What your four-legged friend often also dislikes is when the steps of the stairs at the back are open. This gives your dog the feeling that he slides easily through it, into the depths. Brrrr, not seen me!

10. Objects or Intangibles

As we said, fear or phobia can vary from one individual to another. One is afraid of the vacuum cleaner, while the other is terrified when he looks his reflection in the eye.

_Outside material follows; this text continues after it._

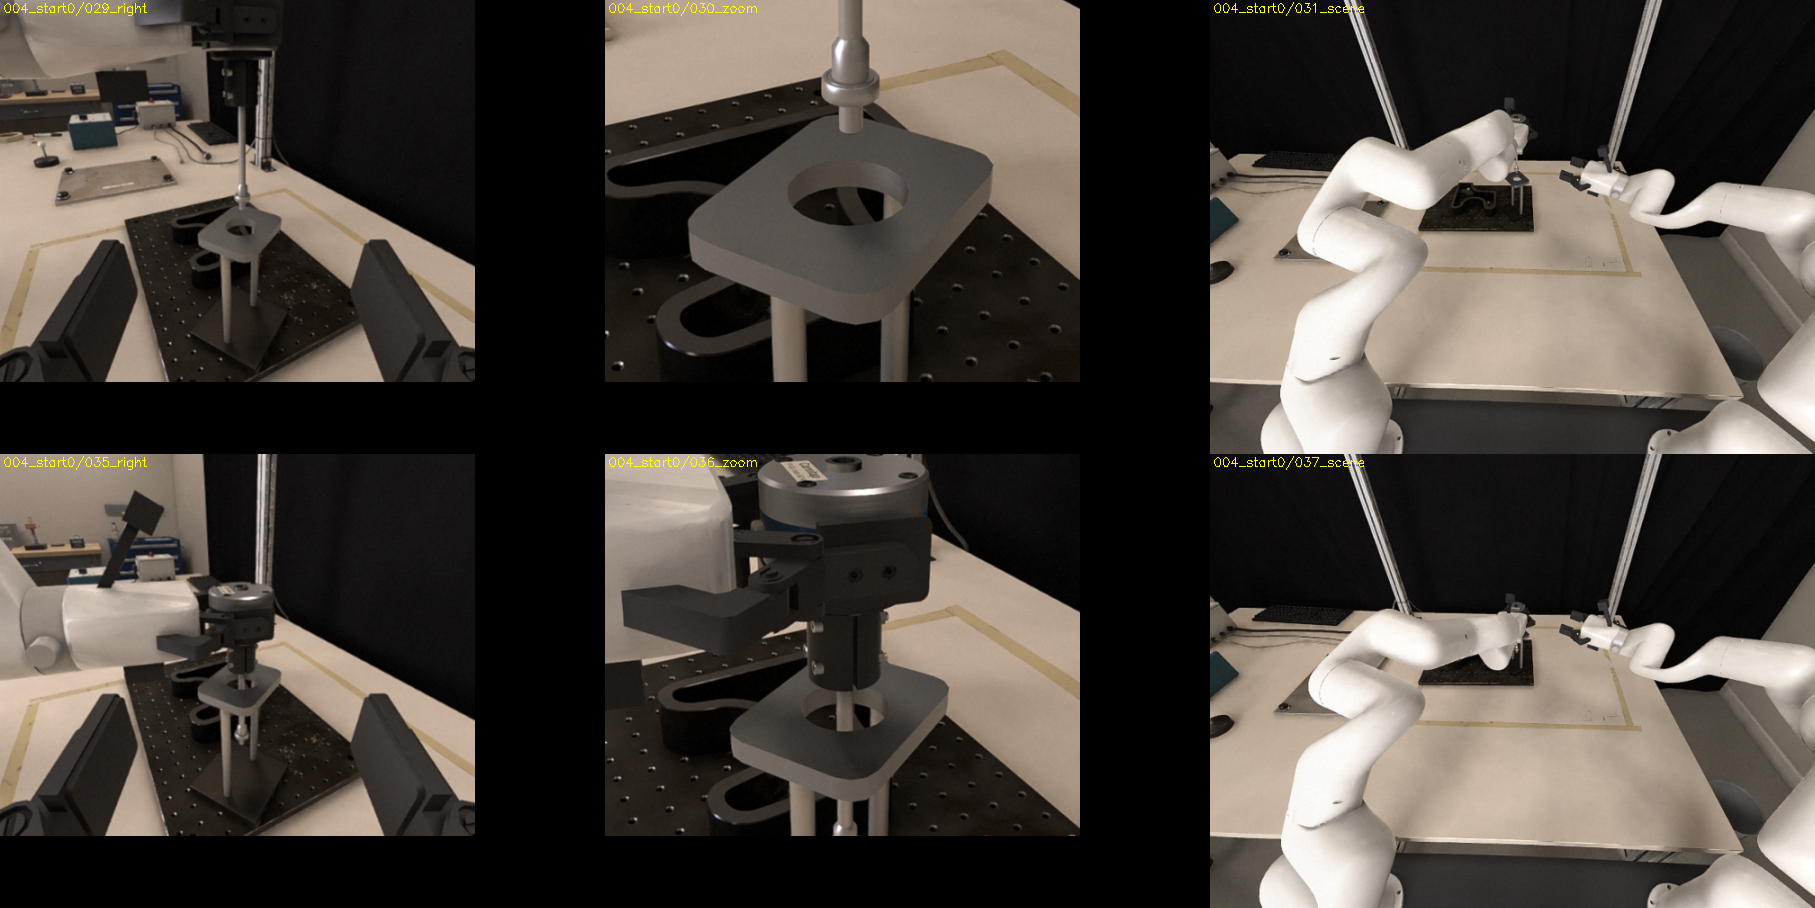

Fears occur in all shapes and sizes. They often have in common that in reality the dog is not really threatened.

But how do you explain that?

How do you help an anxious dog?

Is your dog anxious, it is important that you helps you get through this the right way. Always remain calm and radiate peace. Speak to your four-legged friend kindly and remove him quietly, but steadily from what frightens him.

Taking fear away from a phobia is very difficult. You cannot train a dog if it is too afraid to give you attention. For this you need calmness, in the broadest sense of the word.

Want to know how to calm a fearful dog? Read it now in our article Calming a frightened dog.

Calming is not the same as getting rid of fear. This takes a lot of time and training. In addition, you can easily do something wrong, so that the fear returns or even gets worse. That is why we advise to always seek guidance from an experienced and dog-friendly trainer or behavioral specialist.

How do you prevent phobias in your four-legged friend?

Prevention is better than cure. Of course you don't want your four-legged friend to develop a strong fear of something, which could cause him to lose control of himself. That will only lead to more problems.

Easier said than done. Fortunately,

Fortunately there is quite a lot to avoid as an owner. This starts with a correct and complete socialization. When your dog is guided and systematically comes into contact with all kinds of new things, you have less chance that he will suffer trauma from this.

It is also important that you spend enough time and attention in developing your puppy. to adult dog. Self-confidence and confidence in the owner play an important role in this.